Speaking to Oshinowo in a private interview amidst her busy schedule in Australia, the most striking topics of conversation related to questions of architecture and the Global South. There are of course layers of complexity to this very broad topic, but the fundamental point that comes through is that the Global North, or the West, can learn from the South. The way she speaks about design makes it clear that she refuses to accept the often-assumed hierarchy that places a Western way of doing things at the top, and then measures the rest by its approximation to these standards. Oshinowo doesn’t make the case that, actually, Lagos is valuable and interesting from a design perspective because it’s got many of the things we assume to be present in a place like Australia; instead, she inverts things, asserting that it’s valuable precisely because it works differently.

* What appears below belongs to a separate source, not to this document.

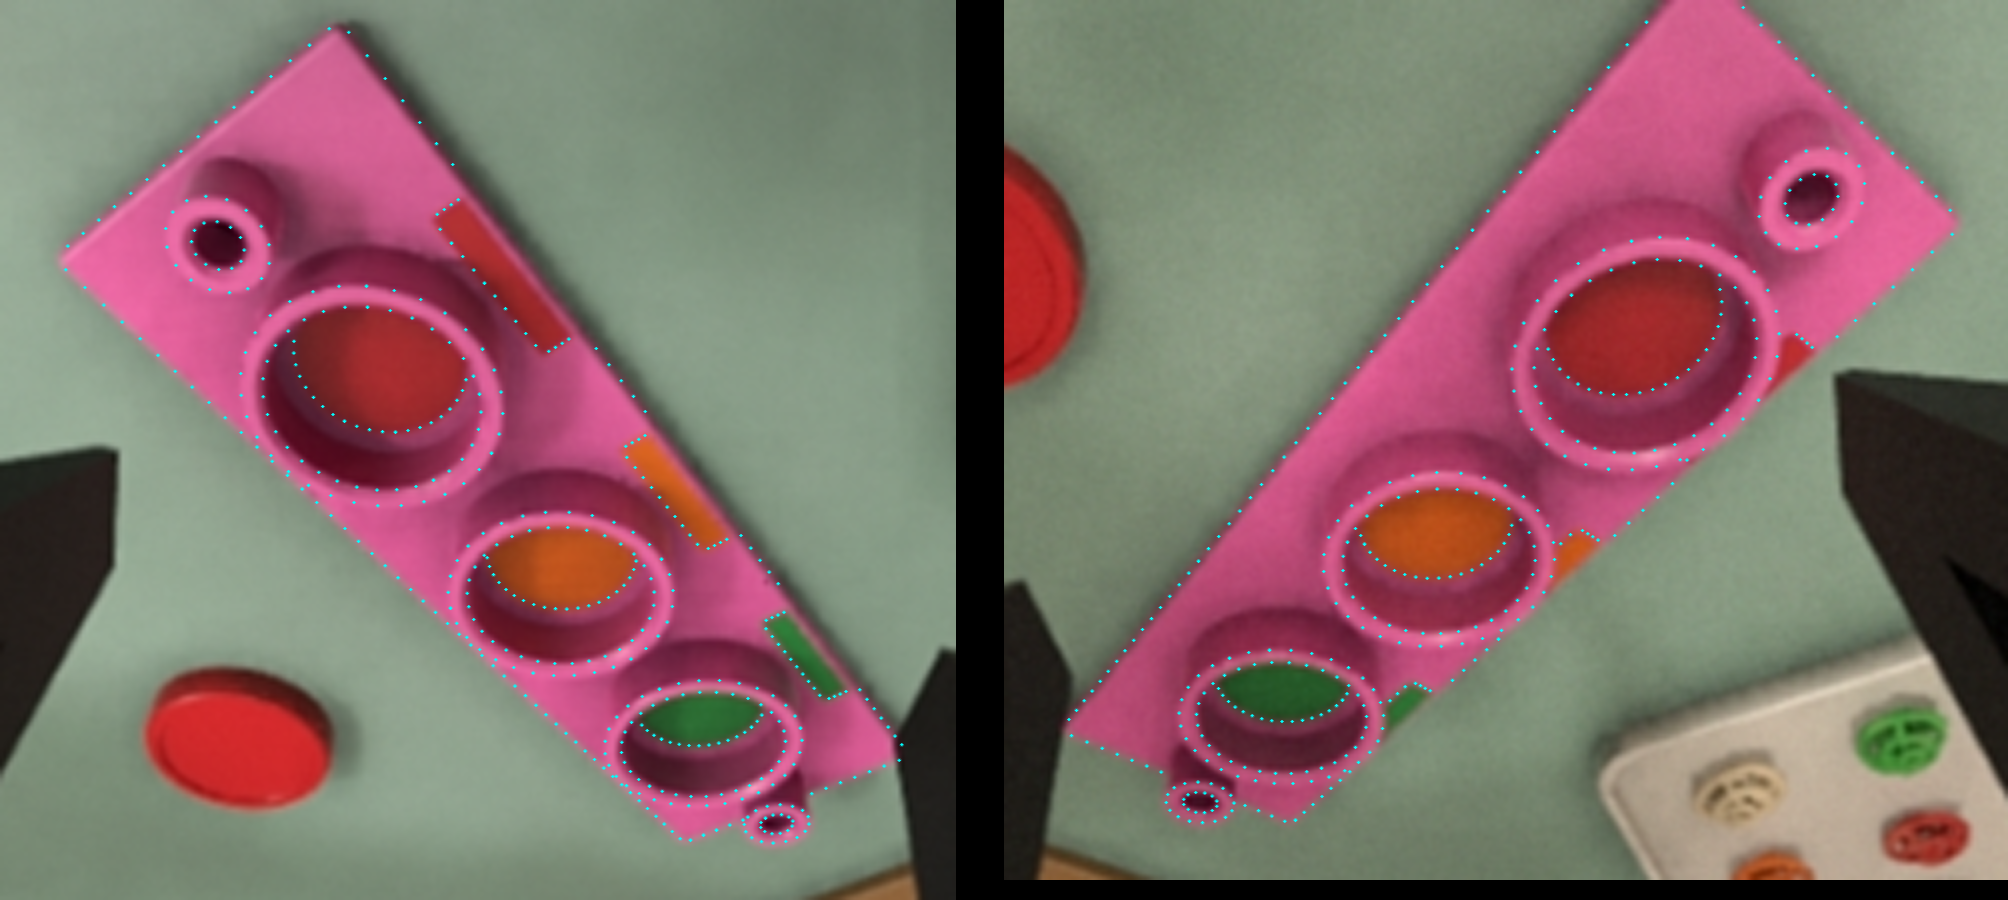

“This idea of what is considered ‘progress’ is really a function of what you’re using to measure it against,” says Oshinowo. “I think it’s another thing that Africa is just beginning to realise – that we’ve been measuring ourselves against someone’s ruler.”
She continues: “I think I’ve been afforded a unique perspective because I lived and practised in Europe, so I see things with a slightly different eye. In many ways, [people in Lagos] have been trained to believe that what we have is not progressive, but when you highlight that we have this really unique situation here, they can see it in a different light. Our urbanism has evolved from conditions of scarcity.”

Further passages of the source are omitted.